Потом я увидел, как из-за дыма пожара «Сикисимы», контркурсом нам, выходит еще один неприятельский корабль, на который немедленно перенесли огонь орудия нашего «Потемкина» и идущего за ним «Суворова».
Это был флагман Камимуры броненосец «Конго», о чем говорил развевающийся на фор-стеньге вице-адмиральский флаг и высоченные шлюпочные краны, характерные только для двух кораблей британской постройки, которые были спроектированы для чилийского флота. Дистанция до него не превышала двух с небольшим миль, и за очередным актом драмы — безжалостным его избиением, к которому подключился и «Александр», где справились, наконец, с повреждением в руле, мне удалось даже какое-то время понаблюдать.
Не скрою, но после стольких уже виденных сегодня смертей и страданий моих товарищей, зрелище превращения этого красивого, элегантного корабля в груду огнедышащего, покореженного металлолома, вызвало какое-то мрачное, первобытное удовлетворение, к которому начинало примешиваться всепоглощающее чувство торжества! Мы побеждаем! Это уже становилось очевидным. Японцам не удалось прорваться и уйти, а значит главное, что так волновало командующего, удалось предотвратить. Раз Камимура развернулся, значит все! Заметались. Бегут… Сила не взяла! Но в этот момент до меня донесся чей-то крик: «Смирнова сюда, скорее! Адмирал ранен! Правую руку оторвало!» Я опрометью кинулся по уцелевшему трапу левого борта наверх, в боевую рубку…
Желтое море у мыса Шантунг, Порт-Артур, пролив Крузенштерна, 28-е декабря1904-го года — 4-е января 1905-го года
— Смотрите, смотрите! Всеволод Федорович… Слава богу!
— Жив! Адмирал жив! Воды! Скорее. Доктора в рубку, живо! Отойдите же, не мешайте…

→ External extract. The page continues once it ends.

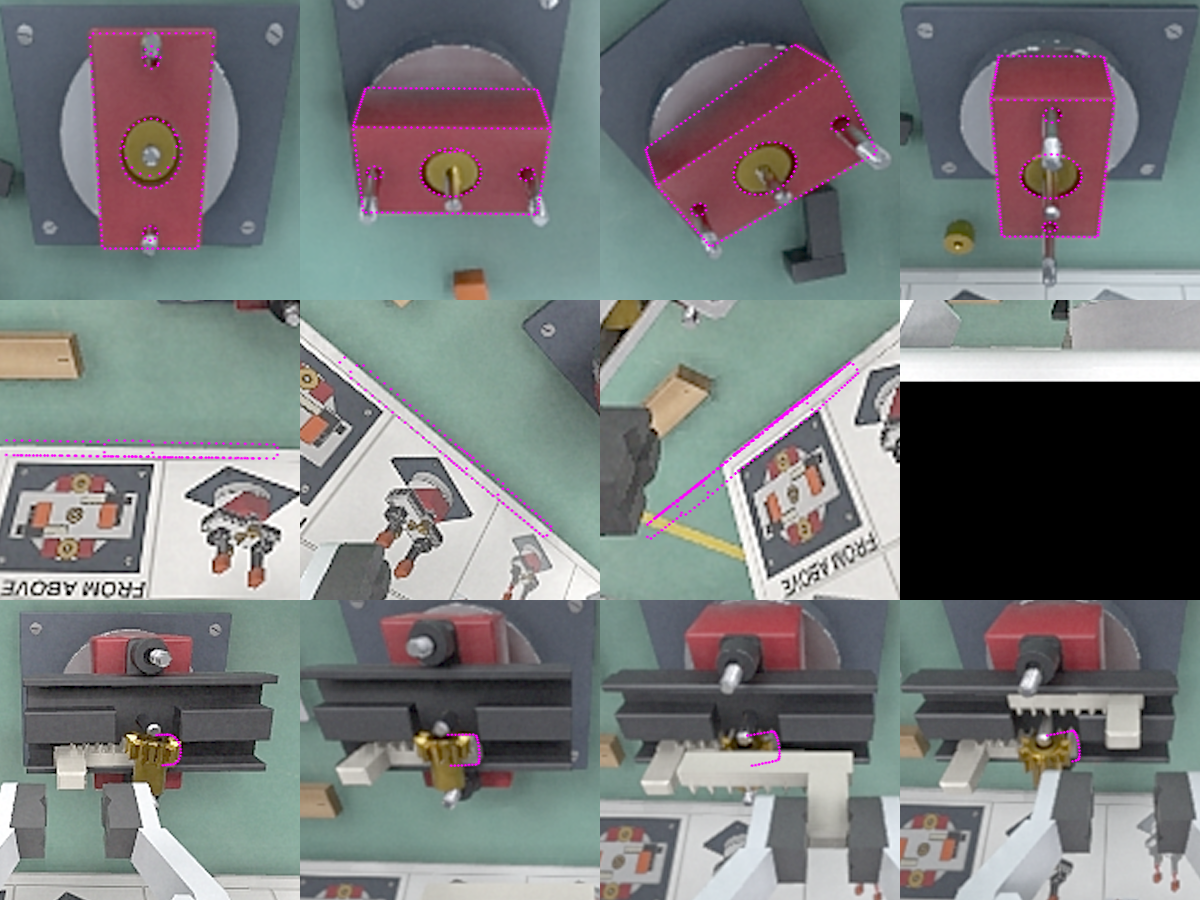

— Бинт давайте! Да, сочится… И здорово… Так, голову приподнимите ему…
— Всеволод Федорович! Дорогой! Вы меня слышите?
До Петровича как сквозь вату начал доноситься глухой шепот криков, обступивших его офицеров. Картинка постепенно светлела, приобретая цветность и резкость… Тени людей вокруг кружились… Кружились все быстрее… «Но как… Как же хреново…» Его вывернуло. Голова раскалывалась. Было очень холодно и жестко. Трясло… Хотя сознание и начинало постепенно приходить в некое слабое подобие нормы.
— Что… Что это было… — силясь криво усмехнуться, — спросил он, обращаясь к стоящему над ним на коленях Хлодовскому.
— Слава Богу, Вы живы… А то уж думали, все… Вот, выпейте глоточек…
Коньяк непривычно обжег, перехватив дыхание.
— Слава Тебе, Господи, — прошептал Хлодовский и перекрестился.
— Каперанг! Вы мне еще слезу тут пустите… Помогите же подняться. Ох… Нет, пока силенок маловато. Рассказывайте, что тут случилось? Что сейчас происходит? Ну, быстрее…
— Двенадцатидюймовый. С «Ясимы». Вернее два даже. Один в каземат восьмидюймовки под нами. Прямо в амбразуру. Там всех… Второй ваккурат нам в рубку. Не пробил, так как фугасный, но удар был жуткий, и осколков позалетало. У нас от него убитых трое. Командир тяжело ранен в ногу, выше колена, прооперировали. Слава Богу, у нас жгут был под рукой и кость не перебило. Вас бросило головой прямо на штурвал, и потом на настил, на вон тот угольник… И мы думали, что все… Вы практически не дышали, Всеволод Федорович. И пульса не было. Даже кровь почти не текла. Поэтому сперва мы Вас со всеми и положили… — быстро заматывая вокруг разбитой головы Руднева бинт, частил Хлодовский.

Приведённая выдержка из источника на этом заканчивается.